Sem investigação, rebeldes na Líbia poderão ficar impunes, diz HRW
25 de outubro de 2011Também a comissão das Nações Unidas encarregada de realizar investigações sobre violações de direitos humanos na Líbia apelou esta terça-feira (25.10) ao Conselho Nacional de Transição, no poder, para que respeite os direitos de todos os prisioneiros.
O pedido segue um da organização Human Rights Watch (HRW), que destacou na segunda-feira (24.10) a descoberta de 53 cadáveres em Sirte – cidade natal de Mouammar Kadhafi e onde o ex-dirigente líbio foi encontrado e morto na semana passada.
A HRW suspeita que os corpos sejam de combatentes pró-Kadhafi. Eles teriam sido executados pelas forças rebeldes que iniciaram revolta contra o governo no início do ano e acabaram por derrubar o regime que dirigiu a Líbia por 42 anos. As forças revolucionárias, cujo Conselho Nacional de Transição (CNT) detém agora o poder na Líbia, controlavam a região desde o início de outubro.
A Deutsche Welle conversou com Reed Brody, da Human Rights Watch. Ele disse ser “imperativo que as autoridades de transição na Líbia adotem medidas eficazes para controlar os grupos armados que se consideram acima da lei”.
DW: O que a Human Rights Watch constatou em Sirte, cidade natal de Kadhafi e um dos últimos bastiões leais ao ex-dirigente líbio?
Reed Brody: A Human Rights Watch encontrou 53 corpos em estado de decomposição num hotel abandonado de Sirte. Vários tinham as mãos atadas e foram mortos a tiros – e nós sabemos que o hotel estava sob controle de quatro brigadas anti-Kadhafi, e também se sabe que pelo menos quatro dos mortos foram partidários de Kadhafi (um ex-oficial do governo, um militar e dois residentes de Sirte).
DW: Portanto, não existe nenhuma prova direta da implicação dessas brigadas – as chamadas Katiba –, mas são brigadas que estariam nas imediações deste hotel?
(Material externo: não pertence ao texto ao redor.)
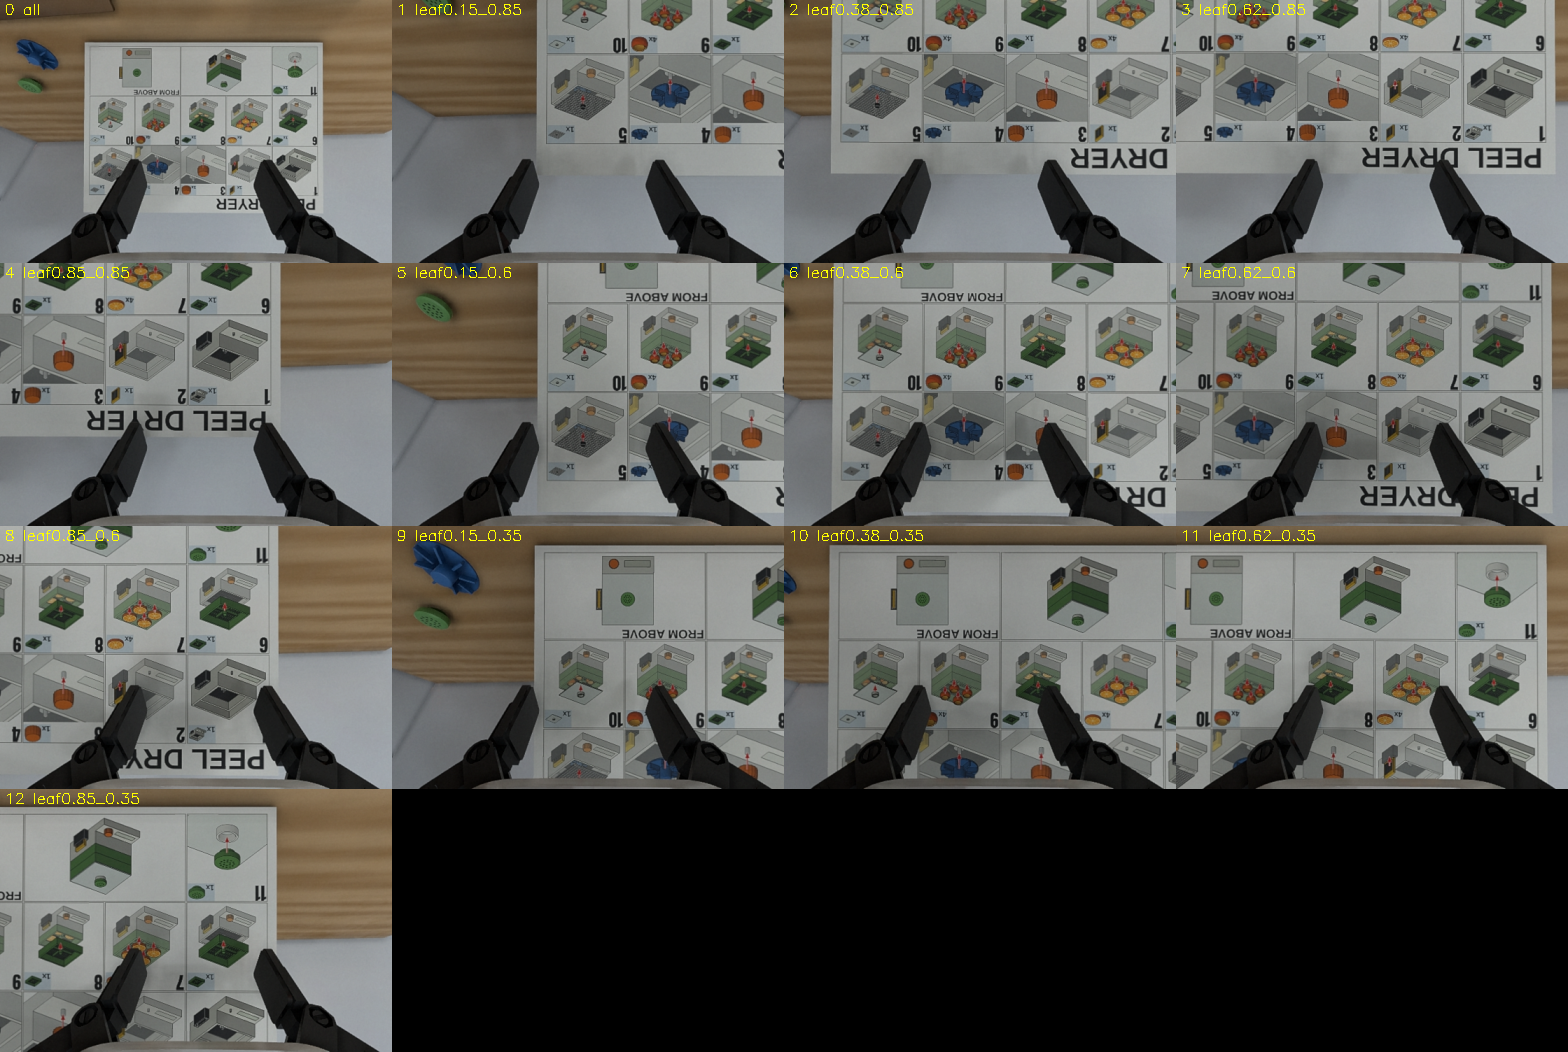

RB: Isso (sic). Na realidade, na entrada do hotel e também nos muros interiores e exteriores (sic), estava escrito o nome dessas brigadas. Não podemos confirmar, mas as evidências sugerem, pelo menos, que [os corpos encontrados] foram assassinados por essas brigadas.
DW: No comunicado lançado [na segunda-feira, 24.10], a HRW pede ao Conselho Nacional de Transição (CNT) para abrir imediatamente uma investigação sobre este caso?
RB: Porque este massacre faz parte de uma tendência de assassinatos, de outros abusos cometidos por grupos armados anti-Kadhafi, que se consideram acima da lei. Então, achamos imperativo que as autoridades da transição lidem com essa situação e deixem claro que não vão tolerar assassinatos ou violações das Convenções de Genebra [sobre o direito humanitário internacional].
DW: Se o CNT não levar o inquérito a cabo sobre esses crimes, a HRW conclui que a situação dos direitos humanos, por enquanto, vai ser complicada na Líbia?
RB: Se eles não fizerem uma investigação desses crimes, vê-se como um sinal de que aqueles que lutaram contra Kadhafi podem fazer o que quiserem, sem temor de processos, de investigações.
DW: Mas a HRW também exige do CNT um inquérito sobre as circunstâncias da morte de Mouammar Kadhafi [na passada quinta-feira (20.10)] e de seu filho [Mouatassim Kadhafi]. Já obtiveram alguma resposta?
RB: O governo falou que vai fazer [a investigação], mas vamos avaliar se há protocolos das Nações Unidas com os métodos que deveriam utilizar para a pesquisa, para a investigação de supostas execuções extra-judiciárias. Vamos ver que tipo de investigação vai ser.
DW: Concretamente, um tal inquérito é crucial para determinar se a “nova Líbia” será um Estado de direito?
RB: Estes [próximos] dias e semanas, justamente, vão dar o caminho dessa "nova Líbia" – se será um Estado de direito ou não. É claro que, depois de 42 anos de Kadhafi, o momento é de alegria e de muitas possibilidades para a Líbia. E, justamente nestes dias, a criação de uma Constituição que defenda os direitos, a possibilidade de liberdade de expressão, o fim da impunidade… a HRW está a acompanhar muito de perto esta situação.
DW: É imperativo que as autoridades da transição assumam realmente as medidas para controlar toda a situação da segurança na Líbia, não é?
RB: Claro – de momento, ainda há muitos bandos, muitas brigadas incontroladas. É muito importante o governo assentar seu domínio sobre esses grupos.